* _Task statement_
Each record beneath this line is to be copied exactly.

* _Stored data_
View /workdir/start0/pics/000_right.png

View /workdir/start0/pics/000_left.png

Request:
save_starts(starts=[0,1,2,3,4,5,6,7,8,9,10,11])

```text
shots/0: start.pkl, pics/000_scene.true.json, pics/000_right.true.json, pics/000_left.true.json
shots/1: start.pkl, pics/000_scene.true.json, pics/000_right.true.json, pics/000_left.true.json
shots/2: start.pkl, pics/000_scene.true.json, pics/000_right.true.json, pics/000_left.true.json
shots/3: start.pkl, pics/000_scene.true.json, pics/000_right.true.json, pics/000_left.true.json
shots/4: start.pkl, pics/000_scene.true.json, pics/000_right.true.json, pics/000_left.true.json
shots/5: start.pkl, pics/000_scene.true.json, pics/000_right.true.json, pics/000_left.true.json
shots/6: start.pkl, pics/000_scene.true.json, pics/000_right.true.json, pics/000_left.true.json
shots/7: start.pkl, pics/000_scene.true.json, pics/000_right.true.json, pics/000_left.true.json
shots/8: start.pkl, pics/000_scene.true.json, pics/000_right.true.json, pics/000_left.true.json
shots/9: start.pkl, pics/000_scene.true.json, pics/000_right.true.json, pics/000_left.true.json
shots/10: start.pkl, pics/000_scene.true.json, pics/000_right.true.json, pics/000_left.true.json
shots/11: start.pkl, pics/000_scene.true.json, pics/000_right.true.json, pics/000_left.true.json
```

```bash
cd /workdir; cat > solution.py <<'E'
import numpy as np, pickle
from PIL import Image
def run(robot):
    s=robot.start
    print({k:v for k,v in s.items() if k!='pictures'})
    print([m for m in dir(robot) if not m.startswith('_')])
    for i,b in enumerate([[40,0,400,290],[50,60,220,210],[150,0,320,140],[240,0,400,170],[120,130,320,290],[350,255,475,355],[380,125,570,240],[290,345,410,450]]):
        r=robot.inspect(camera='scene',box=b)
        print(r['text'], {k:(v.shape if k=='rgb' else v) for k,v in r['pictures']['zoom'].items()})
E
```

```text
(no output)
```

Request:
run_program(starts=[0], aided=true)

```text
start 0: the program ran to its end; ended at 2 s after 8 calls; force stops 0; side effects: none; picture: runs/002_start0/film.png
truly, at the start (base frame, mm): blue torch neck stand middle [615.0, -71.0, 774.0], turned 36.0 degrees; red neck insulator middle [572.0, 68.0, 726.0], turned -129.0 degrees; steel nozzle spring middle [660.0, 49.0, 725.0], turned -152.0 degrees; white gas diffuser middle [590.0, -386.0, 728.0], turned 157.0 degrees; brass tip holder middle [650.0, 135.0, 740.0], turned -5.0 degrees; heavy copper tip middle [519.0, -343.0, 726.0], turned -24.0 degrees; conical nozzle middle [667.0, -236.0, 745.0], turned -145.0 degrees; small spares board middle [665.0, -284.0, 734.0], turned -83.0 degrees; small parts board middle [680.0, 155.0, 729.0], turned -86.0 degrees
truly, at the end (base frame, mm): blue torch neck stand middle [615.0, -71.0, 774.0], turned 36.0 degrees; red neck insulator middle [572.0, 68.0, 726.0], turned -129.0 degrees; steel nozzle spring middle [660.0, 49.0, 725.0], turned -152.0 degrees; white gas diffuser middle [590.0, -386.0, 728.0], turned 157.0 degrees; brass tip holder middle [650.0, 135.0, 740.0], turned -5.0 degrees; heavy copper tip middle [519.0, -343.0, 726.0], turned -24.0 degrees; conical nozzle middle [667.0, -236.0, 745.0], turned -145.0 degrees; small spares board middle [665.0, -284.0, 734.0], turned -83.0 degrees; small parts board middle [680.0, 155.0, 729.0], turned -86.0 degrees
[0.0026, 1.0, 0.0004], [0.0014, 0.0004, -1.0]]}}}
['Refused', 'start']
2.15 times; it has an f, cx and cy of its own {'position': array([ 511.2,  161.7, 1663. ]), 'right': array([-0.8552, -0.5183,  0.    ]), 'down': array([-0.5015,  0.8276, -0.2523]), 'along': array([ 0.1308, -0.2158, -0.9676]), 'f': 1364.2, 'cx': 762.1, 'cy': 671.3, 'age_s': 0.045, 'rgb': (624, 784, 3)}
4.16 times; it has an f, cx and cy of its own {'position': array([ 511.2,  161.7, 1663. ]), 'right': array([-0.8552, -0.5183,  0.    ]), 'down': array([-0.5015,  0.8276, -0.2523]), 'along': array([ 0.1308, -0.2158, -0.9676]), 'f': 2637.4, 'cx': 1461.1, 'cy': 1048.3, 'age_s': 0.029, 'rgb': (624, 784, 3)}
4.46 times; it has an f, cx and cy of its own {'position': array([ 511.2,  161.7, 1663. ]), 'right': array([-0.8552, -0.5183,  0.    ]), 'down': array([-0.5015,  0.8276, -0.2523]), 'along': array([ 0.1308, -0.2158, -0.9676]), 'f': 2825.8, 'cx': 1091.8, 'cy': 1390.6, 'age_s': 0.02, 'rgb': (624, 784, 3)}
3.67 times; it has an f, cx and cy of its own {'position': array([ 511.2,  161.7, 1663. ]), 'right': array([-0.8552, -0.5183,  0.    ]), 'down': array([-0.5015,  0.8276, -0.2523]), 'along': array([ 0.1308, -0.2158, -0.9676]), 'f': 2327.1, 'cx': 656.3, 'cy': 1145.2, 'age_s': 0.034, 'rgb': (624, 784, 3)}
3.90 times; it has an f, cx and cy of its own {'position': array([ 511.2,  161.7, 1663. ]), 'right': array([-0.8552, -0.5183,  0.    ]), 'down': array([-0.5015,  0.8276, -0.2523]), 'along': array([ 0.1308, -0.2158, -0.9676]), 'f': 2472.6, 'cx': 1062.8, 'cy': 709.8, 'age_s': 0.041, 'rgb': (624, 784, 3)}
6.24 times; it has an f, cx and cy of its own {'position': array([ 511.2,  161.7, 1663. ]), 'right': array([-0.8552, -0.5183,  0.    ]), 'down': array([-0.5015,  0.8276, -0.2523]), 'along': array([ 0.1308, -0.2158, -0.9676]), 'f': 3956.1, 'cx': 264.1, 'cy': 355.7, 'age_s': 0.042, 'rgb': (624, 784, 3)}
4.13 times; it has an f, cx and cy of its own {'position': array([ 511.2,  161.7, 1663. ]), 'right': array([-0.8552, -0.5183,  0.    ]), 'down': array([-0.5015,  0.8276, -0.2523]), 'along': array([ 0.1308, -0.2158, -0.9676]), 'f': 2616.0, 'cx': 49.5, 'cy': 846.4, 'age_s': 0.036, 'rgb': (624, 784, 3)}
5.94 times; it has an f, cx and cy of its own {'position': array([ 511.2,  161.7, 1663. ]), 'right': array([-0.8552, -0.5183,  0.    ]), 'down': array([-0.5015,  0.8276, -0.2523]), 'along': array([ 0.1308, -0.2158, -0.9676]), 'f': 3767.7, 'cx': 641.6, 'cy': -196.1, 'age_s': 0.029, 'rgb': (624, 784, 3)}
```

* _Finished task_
View /workdir/start0/pics/000_right.png

View /workdir/start0/pics/000_left.png

Request:
save_starts(starts=[0,1,2,3,4,5,6,7,8,9,10,11])

```text
shots/0: start.pkl, pics/000_scene.true.json, pics/000_right.true.json, pics/000_left.true.json
shots/1: start.pkl, pics/000_scene.true.json, pics/000_right.true.json, pics/000_left.true.json
shots/2: start.pkl, pics/000_scene.true.json, pics/000_right.true.json, pics/000_left.true.json
shots/3: start.pkl, pics/000_scene.true.json, pics/000_right.true.json, pics/000_left.true.json
shots/4: start.pkl, pics/000_scene.true.json, pics/000_right.true.json, pics/000_left.true.json
shots/5: start.pkl, pics/000_scene.true.json, pics/000_right.true.json, pics/000_left.true.json
shots/6: start.pkl, pics/000_scene.true.json, pics/000_right.true.json, pics/000_left.true.json
shots/7: start.pkl, pics/000_scene.true.json, pics/000_right.true.json, pics/000_left.true.json
shots/8: start.pkl, pics/000_scene.true.json, pics/000_right.true.json, pics/000_left.true.json
shots/9: start.pkl, pics/000_scene.true.json, pics/000_right.true.json, pics/000_left.true.json
shots/10: start.pkl, pics/000_scene.true.json, pics/000_right.true.json, pics/000_left.true.json
shots/11: start.pkl, pics/000_scene.true.json, pics/000_right.true.json, pics/000_left.true.json
```

```bash
cd /workdir; cat > solution.py <<'E'
import numpy as np, pickle
from PIL import Image
def run(robot):
    s=robot.start
    print({k:v for k,v in s.items() if k!='pictures'})
    print([m for m in dir(robot) if not m.startswith('_')])
    for i,b in enumerate([[40,0,400,290],[50,60,220,210],[150,0,320,140],[240,0,400,170],[120,130,320,290],[350,255,475,355],[380,125,570,240],[290,345,410,450]]):
        r=robot.inspect(camera='scene',box=b)
        print(r['text'], {k:(v.shape if k=='rgb' else v) for k,v in r['pictures']['zoom'].items()})
E
```

```text
(no output)
```

Request:
run_program(starts=[0], aided=true)

```text
start 0: the program ran to its end; ended at 2 s after 8 calls; force stops 0; side effects: none; picture: runs/002_start0/film.png
truly, at the start (base frame, mm): blue torch neck stand middle [615.0, -71.0, 774.0], turned 36.0 degrees; red neck insulator middle [572.0, 68.0, 726.0], turned -129.0 degrees; steel nozzle spring middle [660.0, 49.0, 725.0], turned -152.0 degrees; white gas diffuser middle [590.0, -386.0, 728.0], turned 157.0 degrees; brass tip holder middle [650.0, 135.0, 740.0], turned -5.0 degrees; heavy copper tip middle [519.0, -343.0, 726.0], turned -24.0 degrees; conical nozzle middle [667.0, -236.0, 745.0], turned -145.0 degrees; small spares board middle [665.0, -284.0, 734.0], turned -83.0 degrees; small parts board middle [680.0, 155.0, 729.0], turned -86.0 degrees
truly, at the end (base frame, mm): blue torch neck stand middle [615.0, -71.0, 774.0], turned 36.0 degrees; red neck insulator middle [572.0, 68.0, 726.0], turned -129.0 degrees; steel nozzle spring middle [660.0, 49.0, 725.0], turned -152.0 degrees; white gas diffuser middle [590.0, -386.0, 728.0], turned 157.0 degrees; brass tip holder middle [650.0, 135.0, 740.0], turned -5.0 degrees; heavy copper tip middle [519.0, -343.0, 726.0], turned -24.0 degrees; conical nozzle middle [667.0, -236.0, 745.0], turned -145.0 degrees; small spares board middle [665.0, -284.0, 734.0], turned -83.0 degrees; small parts board middle [680.0, 155.0, 729.0], turned -86.0 degrees
[0.0026, 1.0, 0.0004], [0.0014, 0.0004, -1.0]]}}}
['Refused', 'start']
2.15 times; it has an f, cx and cy of its own {'position': array([ 511.2,  161.7, 1663. ]), 'right': array([-0.8552, -0.5183,  0.    ]), 'down': array([-0.5015,  0.8276, -0.2523]), 'along': array([ 0.1308, -0.2158, -0.9676]), 'f': 1364.2, 'cx': 762.1, 'cy': 671.3, 'age_s': 0.045, 'rgb': (624, 784, 3)}
4.16 times; it has an f, cx and cy of its own {'position': array([ 511.2,  161.7, 1663. ]), 'right': array([-0.8552, -0.5183,  0.    ]), 'down': array([-0.5015,  0.8276, -0.2523]), 'along': array([ 0.1308, -0.2158, -0.9676]), 'f': 2637.4, 'cx': 1461.1, 'cy': 1048.3, 'age_s': 0.029, 'rgb': (624, 784, 3)}
4.46 times; it has an f, cx and cy of its own {'position': array([ 511.2,  161.7, 1663. ]), 'right': array([-0.8552, -0.5183,  0.    ]), 'down': array([-0.5015,  0.8276, -0.2523]), 'along': array([ 0.1308, -0.2158, -0.9676]), 'f': 2825.8, 'cx': 1091.8, 'cy': 1390.6, 'age_s': 0.02, 'rgb': (624, 784, 3)}
3.67 times; it has an f, cx and cy of its own {'position': array([ 511.2,  161.7, 1663. ]), 'right': array([-0.8552, -0.5183,  0.    ]), 'down': array([-0.5015,  0.8276, -0.2523]), 'along': array([ 0.1308, -0.2158, -0.9676]), 'f': 2327.1, 'cx': 656.3, 'cy': 1145.2, 'age_s': 0.034, 'rgb': (624, 784, 3)}
3.90 times; it has an f, cx and cy of its own {'position': array([ 511.2,  161.7, 1663. ]), 'right': array([-0.8552, -0.5183,  0.    ]), 'down': array([-0.5015,  0.8276, -0.2523]), 'along': array([ 0.1308, -0.2158, -0.9676]), 'f': 2472.6, 'cx': 1062.8, 'cy': 709.8, 'age_s': 0.041, 'rgb': (624, 784, 3)}
6.24 times; it has an f, cx and cy of its own {'position': array([ 511.2,  161.7, 1663. ]), 'right': array([-0.8552, -0.5183,  0.    ]), 'down': array([-0.5015,  0.8276, -0.2523]), 'along': array([ 0.1308, -0.2158, -0.9676]), 'f': 3956.1, 'cx': 264.1, 'cy': 355.7, 'age_s': 0.042, 'rgb': (624, 784, 3)}
4.13 times; it has an f, cx and cy of its own {'position': array([ 511.2,  161.7, 1663. ]), 'right': array([-0.8552, -0.5183,  0.    ]), 'down': array([-0.5015,  0.8276, -0.2523]), 'along': array([ 0.1308, -0.2158, -0.9676]), 'f': 2616.0, 'cx': 49.5, 'cy': 846.4, 'age_s': 0.036, 'rgb': (624, 784, 3)}
5.94 times; it has an f, cx and cy of its own {'position': array([ 511.2,  161.7, 1663. ]), 'right': array([-0.8552, -0.5183,  0.    ]), 'down': array([-0.5015,  0.8276, -0.2523]), 'along': array([ 0.1308, -0.2158, -0.9676]), 'f': 3767.7, 'cx': 641.6, 'cy': -196.1, 'age_s': 0.029, 'rgb': (624, 784, 3)}
```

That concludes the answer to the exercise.